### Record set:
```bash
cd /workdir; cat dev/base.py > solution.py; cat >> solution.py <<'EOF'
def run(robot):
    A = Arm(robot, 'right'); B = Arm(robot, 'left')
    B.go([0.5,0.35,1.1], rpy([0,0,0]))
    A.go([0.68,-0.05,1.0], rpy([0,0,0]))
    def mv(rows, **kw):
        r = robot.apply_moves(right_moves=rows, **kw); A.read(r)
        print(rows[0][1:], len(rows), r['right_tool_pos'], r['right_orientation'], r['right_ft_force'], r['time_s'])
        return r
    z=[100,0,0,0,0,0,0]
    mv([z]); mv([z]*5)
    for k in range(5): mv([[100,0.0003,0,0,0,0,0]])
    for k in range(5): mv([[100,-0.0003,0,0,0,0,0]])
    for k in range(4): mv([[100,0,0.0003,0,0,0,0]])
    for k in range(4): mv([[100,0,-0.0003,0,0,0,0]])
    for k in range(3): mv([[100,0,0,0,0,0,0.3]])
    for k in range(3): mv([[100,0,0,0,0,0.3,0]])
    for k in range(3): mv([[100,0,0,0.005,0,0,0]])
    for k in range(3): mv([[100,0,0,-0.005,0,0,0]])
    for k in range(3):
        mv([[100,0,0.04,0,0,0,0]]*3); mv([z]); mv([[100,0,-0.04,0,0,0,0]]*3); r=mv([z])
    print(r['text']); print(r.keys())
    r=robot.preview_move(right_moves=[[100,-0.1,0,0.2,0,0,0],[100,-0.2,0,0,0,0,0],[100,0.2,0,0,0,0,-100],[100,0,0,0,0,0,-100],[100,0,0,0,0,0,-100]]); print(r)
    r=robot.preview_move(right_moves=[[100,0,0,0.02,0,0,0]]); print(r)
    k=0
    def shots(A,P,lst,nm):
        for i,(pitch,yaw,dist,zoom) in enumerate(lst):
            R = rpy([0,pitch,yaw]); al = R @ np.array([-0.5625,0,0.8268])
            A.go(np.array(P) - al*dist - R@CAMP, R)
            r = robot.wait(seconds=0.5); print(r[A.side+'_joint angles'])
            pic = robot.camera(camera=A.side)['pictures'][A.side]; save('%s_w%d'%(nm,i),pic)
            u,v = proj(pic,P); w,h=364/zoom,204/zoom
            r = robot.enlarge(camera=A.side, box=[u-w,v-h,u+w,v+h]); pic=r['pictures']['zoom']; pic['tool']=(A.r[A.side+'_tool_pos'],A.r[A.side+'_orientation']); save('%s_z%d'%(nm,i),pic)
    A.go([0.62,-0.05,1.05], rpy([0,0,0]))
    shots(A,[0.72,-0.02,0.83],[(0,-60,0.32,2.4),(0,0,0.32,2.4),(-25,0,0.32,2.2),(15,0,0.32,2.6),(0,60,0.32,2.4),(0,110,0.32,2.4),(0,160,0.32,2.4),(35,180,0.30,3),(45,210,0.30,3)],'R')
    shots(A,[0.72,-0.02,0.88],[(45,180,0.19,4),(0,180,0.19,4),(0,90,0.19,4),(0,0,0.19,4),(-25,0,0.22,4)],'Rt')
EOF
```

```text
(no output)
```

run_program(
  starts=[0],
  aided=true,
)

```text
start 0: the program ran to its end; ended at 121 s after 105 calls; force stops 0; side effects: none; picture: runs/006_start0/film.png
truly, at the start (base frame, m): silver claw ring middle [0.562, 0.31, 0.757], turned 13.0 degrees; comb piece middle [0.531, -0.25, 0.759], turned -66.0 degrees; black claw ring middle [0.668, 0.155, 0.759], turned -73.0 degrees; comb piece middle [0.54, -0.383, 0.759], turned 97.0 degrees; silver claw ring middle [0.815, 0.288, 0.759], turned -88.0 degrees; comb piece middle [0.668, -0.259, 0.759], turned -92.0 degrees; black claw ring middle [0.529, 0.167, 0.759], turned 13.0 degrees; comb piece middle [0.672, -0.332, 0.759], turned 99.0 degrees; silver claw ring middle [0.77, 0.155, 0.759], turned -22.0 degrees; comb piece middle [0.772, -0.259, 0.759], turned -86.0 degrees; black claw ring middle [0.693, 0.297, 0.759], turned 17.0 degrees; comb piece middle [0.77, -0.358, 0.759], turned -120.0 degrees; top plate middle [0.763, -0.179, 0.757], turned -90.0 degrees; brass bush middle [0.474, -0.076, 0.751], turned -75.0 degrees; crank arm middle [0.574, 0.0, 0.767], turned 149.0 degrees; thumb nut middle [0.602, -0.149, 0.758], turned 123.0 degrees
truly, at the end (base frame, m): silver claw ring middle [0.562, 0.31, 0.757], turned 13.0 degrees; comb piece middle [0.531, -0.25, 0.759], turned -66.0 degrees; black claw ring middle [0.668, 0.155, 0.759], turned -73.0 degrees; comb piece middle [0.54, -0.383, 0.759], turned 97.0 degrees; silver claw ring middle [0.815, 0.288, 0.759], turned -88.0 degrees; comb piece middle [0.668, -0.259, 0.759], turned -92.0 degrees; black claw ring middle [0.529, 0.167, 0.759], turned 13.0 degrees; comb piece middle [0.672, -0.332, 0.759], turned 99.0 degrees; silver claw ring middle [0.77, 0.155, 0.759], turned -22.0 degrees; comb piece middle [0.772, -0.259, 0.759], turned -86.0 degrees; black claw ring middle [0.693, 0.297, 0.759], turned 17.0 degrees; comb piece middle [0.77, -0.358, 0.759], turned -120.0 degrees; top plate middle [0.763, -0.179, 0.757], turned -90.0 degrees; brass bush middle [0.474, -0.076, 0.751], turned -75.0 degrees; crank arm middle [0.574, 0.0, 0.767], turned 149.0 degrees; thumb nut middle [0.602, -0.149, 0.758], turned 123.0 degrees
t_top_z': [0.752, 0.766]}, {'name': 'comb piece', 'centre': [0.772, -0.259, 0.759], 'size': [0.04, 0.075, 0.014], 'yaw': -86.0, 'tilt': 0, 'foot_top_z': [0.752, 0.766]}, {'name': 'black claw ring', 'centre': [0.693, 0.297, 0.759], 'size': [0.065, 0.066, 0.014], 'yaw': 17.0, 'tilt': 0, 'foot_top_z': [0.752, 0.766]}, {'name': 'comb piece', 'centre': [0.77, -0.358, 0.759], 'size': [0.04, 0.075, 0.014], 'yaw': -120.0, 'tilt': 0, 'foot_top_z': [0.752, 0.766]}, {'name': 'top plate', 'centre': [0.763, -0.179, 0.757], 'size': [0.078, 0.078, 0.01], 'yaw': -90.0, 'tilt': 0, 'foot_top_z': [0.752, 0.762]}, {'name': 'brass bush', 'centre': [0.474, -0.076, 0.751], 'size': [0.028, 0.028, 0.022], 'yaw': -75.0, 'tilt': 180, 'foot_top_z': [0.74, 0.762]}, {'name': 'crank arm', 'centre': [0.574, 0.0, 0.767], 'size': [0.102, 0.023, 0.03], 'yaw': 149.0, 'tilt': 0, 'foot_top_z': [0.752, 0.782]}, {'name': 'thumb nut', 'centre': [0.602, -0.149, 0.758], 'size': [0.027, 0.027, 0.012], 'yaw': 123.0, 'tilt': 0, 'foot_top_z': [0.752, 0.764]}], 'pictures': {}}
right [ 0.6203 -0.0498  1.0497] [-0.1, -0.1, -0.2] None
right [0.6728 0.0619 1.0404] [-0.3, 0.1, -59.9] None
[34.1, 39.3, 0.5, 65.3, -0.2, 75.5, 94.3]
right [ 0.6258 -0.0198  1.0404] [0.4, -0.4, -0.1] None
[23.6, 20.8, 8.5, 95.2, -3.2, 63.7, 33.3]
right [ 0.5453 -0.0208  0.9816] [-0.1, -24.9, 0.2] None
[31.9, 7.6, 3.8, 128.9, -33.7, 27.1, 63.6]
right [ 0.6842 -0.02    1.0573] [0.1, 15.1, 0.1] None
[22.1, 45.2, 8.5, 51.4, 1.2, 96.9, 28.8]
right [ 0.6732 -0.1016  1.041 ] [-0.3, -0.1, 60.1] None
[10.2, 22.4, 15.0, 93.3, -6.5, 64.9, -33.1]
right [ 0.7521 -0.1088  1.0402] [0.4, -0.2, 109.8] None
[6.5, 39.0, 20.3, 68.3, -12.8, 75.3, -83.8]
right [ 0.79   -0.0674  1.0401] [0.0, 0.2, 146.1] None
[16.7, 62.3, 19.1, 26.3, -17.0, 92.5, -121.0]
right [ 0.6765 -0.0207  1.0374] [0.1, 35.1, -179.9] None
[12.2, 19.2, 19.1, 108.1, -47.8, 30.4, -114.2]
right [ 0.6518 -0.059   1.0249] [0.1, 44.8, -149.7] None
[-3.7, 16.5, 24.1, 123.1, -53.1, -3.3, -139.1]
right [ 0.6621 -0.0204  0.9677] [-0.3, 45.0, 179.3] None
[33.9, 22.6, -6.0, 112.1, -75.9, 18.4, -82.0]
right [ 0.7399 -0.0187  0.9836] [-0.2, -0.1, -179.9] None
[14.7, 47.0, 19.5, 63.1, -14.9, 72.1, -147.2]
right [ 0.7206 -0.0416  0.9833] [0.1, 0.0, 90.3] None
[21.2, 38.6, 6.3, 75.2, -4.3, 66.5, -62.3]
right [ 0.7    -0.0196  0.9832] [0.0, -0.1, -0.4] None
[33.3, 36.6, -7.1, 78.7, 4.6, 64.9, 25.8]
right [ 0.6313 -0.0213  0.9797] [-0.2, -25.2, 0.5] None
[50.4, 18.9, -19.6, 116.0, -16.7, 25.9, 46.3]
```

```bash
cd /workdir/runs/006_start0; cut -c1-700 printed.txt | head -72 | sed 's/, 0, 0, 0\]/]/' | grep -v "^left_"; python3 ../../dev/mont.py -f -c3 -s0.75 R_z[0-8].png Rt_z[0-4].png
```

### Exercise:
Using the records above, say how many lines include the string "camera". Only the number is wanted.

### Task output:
2